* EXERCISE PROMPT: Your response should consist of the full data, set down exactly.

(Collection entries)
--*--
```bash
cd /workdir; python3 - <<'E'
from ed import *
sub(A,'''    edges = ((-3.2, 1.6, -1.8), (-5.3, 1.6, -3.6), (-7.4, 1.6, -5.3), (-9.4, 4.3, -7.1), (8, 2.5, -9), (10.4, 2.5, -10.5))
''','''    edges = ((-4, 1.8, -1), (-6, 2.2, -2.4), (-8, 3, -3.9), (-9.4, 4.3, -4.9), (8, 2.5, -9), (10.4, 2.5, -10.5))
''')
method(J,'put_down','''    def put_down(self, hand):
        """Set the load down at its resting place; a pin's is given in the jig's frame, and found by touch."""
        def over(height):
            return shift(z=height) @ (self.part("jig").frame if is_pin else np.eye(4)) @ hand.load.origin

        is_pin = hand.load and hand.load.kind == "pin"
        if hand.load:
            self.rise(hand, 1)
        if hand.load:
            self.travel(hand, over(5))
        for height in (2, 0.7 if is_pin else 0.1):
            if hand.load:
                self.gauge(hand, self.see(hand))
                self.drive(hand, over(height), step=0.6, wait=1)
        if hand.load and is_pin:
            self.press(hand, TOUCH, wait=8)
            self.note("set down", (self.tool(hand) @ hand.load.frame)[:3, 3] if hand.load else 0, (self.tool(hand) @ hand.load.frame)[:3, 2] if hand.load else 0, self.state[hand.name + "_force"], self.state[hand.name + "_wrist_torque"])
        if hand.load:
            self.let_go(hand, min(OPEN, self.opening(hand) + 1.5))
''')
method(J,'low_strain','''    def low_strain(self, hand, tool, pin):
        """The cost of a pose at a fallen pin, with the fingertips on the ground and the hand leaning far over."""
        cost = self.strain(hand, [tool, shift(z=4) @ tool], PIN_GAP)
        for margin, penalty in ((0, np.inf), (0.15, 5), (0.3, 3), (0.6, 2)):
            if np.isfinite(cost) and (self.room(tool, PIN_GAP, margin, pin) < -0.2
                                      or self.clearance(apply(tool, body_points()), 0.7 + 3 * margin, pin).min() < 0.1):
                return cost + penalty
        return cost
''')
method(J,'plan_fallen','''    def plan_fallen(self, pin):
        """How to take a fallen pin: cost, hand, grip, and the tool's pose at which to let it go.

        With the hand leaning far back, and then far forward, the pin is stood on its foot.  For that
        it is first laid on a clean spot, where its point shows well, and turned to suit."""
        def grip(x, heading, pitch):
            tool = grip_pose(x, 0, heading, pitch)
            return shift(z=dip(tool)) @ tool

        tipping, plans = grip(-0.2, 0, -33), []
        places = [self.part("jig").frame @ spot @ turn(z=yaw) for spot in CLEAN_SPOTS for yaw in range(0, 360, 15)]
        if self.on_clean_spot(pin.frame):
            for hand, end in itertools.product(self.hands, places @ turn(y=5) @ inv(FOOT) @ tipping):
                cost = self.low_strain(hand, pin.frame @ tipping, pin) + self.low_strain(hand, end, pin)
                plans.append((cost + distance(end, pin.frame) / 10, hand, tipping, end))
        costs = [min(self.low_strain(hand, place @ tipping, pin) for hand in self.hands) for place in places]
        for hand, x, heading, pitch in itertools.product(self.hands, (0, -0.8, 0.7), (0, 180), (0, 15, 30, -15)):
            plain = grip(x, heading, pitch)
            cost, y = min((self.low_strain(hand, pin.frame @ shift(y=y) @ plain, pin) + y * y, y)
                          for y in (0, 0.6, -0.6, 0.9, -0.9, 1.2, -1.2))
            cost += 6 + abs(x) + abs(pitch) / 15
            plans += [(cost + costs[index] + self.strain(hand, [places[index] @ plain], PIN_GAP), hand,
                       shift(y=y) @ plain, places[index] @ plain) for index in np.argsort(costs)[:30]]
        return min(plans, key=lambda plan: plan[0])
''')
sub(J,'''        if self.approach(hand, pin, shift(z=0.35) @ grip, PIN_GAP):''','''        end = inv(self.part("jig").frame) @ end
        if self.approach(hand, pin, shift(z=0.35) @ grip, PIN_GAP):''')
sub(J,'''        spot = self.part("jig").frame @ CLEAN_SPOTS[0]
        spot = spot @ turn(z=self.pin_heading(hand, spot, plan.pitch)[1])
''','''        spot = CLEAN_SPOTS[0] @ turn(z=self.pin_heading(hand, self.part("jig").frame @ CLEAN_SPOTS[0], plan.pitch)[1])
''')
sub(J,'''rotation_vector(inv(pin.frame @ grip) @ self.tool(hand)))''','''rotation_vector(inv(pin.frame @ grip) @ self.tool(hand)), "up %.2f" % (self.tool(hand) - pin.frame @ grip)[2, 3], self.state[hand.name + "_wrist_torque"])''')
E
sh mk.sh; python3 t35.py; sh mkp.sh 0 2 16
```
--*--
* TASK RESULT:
```bash
cd /workdir; python3 - <<'E'
from ed import *
sub(A,'''    edges = ((-3.2, 1.6, -1.8), (-5.3, 1.6, -3.6), (-7.4, 1.6, -5.3), (-9.4, 4.3, -7.1), (8, 2.5, -9), (10.4, 2.5, -10.5))
''','''    edges = ((-4, 1.8, -1), (-6, 2.2, -2.4), (-8, 3, -3.9), (-9.4, 4.3, -4.9), (8, 2.5, -9), (10.4, 2.5, -10.5))
''')
method(J,'put_down','''    def put_down(self, hand):
        """Set the load down at its resting place; a pin's is given in the jig's frame, and found by touch."""
        def over(height):
            return shift(z=height) @ (self.part("jig").frame if is_pin else np.eye(4)) @ hand.load.origin

        is_pin = hand.load and hand.load.kind == "pin"
        if hand.load:
            self.rise(hand, 1)
        if hand.load:
            self.travel(hand, over(5))
        for height in (2, 0.7 if is_pin else 0.1):
            if hand.load:
                self.gauge(hand, self.see(hand))
                self.drive(hand, over(height), step=0.6, wait=1)
        if hand.load and is_pin:
            self.press(hand, TOUCH, wait=8)
            self.note("set down", (self.tool(hand) @ hand.load.frame)[:3, 3] if hand.load else 0, (self.tool(hand) @ hand.load.frame)[:3, 2] if hand.load else 0, self.state[hand.name + "_force"], self.state[hand.name + "_wrist_torque"])
        if hand.load:
            self.let_go(hand, min(OPEN, self.opening(hand) + 1.5))
''')
method(J,'low_strain','''    def low_strain(self, hand, tool, pin):
        """The cost of a pose at a fallen pin, with the fingertips on the ground and the hand leaning far over."""
        cost = self.strain(hand, [tool, shift(z=4) @ tool], PIN_GAP)
        for margin, penalty in ((0, np.inf), (0.15, 5), (0.3, 3), (0.6, 2)):
            if np.isfinite(cost) and (self.room(tool, PIN_GAP, margin, pin) < -0.2
                                      or self.clearance(apply(tool, body_points()), 0.7 + 3 * margin, pin).min() < 0.1):
                return cost + penalty
        return cost
''')
method(J,'plan_fallen','''    def plan_fallen(self, pin):
        """How to take a fallen pin: cost, hand, grip, and the tool's pose at which to let it go.

        With the hand leaning far back, and then far forward, the pin is stood on its foot.  For that
        it is first laid on a clean spot, where its point shows well, and turned to suit."""
        def grip(x, heading, pitch):
            tool = grip_pose(x, 0, heading, pitch)
            return shift(z=dip(tool)) @ tool

        tipping, plans = grip(-0.2, 0, -33), []
        places = [self.part("jig").frame @ spot @ turn(z=yaw) for spot in CLEAN_SPOTS for yaw in range(0, 360, 15)]
        if self.on_clean_spot(pin.frame):
            for hand, end in itertools.product(self.hands, places @ turn(y=5) @ inv(FOOT) @ tipping):
                cost = self.low_strain(hand, pin.frame @ tipping, pin) + self.low_strain(hand, end, pin)
                plans.append((cost + distance(end, pin.frame) / 10, hand, tipping, end))
        costs = [min(self.low_strain(hand, place @ tipping, pin) for hand in self.hands) for place in places]
        for hand, x, heading, pitch in itertools.product(self.hands, (0, -0.8, 0.7), (0, 180), (0, 15, 30, -15)):
            plain = grip(x, heading, pitch)
            cost, y = min((self.low_strain(hand, pin.frame @ shift(y=y) @ plain, pin) + y * y, y)
                          for y in (0, 0.6, -0.6, 0.9, -0.9, 1.2, -1.2))
            cost += 6 + abs(x) + abs(pitch) / 15
            plans += [(cost + costs[index] + self.strain(hand, [places[index] @ plain], PIN_GAP), hand,
                       shift(y=y) @ plain, places[index] @ plain) for index in np.argsort(costs)[:30]]
        return min(plans, key=lambda plan: plan[0])
''')
sub(J,'''        if self.approach(hand, pin, shift(z=0.35) @ grip, PIN_GAP):''','''        end = inv(self.part("jig").frame) @ end
        if self.approach(hand, pin, shift(z=0.35) @ grip, PIN_GAP):''')
sub(J,'''        spot = self.part("jig").frame @ CLEAN_SPOTS[0]
        spot = spot @ turn(z=self.pin_heading(hand, spot, plan.pitch)[1])
''','''        spot = CLEAN_SPOTS[0] @ turn(z=self.pin_heading(hand, self.part("jig").frame @ CLEAN_SPOTS[0], plan.pitch)[1])
''')
sub(J,'''rotation_vector(inv(pin.frame @ grip) @ self.tool(hand)))''','''rotation_vector(inv(pin.frame @ grip) @ self.tool(hand)), "up %.2f" % (self.tool(hand) - pin.frame @ grip)[2, 3], self.state[hand.name + "_wrist_torque"])''')
E
sh mk.sh; python3 t35.py; sh mkp.sh 0 2 16
```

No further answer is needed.